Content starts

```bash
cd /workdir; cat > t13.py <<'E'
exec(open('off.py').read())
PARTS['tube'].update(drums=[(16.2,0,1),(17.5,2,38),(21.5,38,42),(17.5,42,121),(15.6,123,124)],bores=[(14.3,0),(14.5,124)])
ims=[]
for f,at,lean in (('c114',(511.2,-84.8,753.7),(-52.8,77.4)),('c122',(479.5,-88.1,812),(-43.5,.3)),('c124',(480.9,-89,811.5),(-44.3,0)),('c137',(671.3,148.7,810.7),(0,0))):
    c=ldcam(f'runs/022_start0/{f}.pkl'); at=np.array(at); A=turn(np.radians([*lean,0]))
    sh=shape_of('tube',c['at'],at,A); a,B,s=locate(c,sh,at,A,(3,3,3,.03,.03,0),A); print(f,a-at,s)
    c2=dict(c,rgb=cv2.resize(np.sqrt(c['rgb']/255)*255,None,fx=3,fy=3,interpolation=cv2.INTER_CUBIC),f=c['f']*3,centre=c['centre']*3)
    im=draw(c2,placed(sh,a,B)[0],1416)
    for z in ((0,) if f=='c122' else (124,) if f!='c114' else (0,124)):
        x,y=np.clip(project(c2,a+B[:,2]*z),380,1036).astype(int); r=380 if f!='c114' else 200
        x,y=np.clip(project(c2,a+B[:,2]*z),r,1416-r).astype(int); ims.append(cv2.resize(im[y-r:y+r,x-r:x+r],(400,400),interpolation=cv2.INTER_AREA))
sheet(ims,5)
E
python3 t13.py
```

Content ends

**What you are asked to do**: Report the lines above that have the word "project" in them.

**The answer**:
        x,y=np.clip(project(c2,a+B[:,2]*z),380,1036).astype(int); r=380 if f!='c114' else 200
        x,y=np.clip(project(c2,a+B[:,2]*z),r,1416-r).astype(int); ims.append(cv2.resize(im[y-r:y+r,x-r:x+r],(400,400),interpolation=cv2.INTER_AREA))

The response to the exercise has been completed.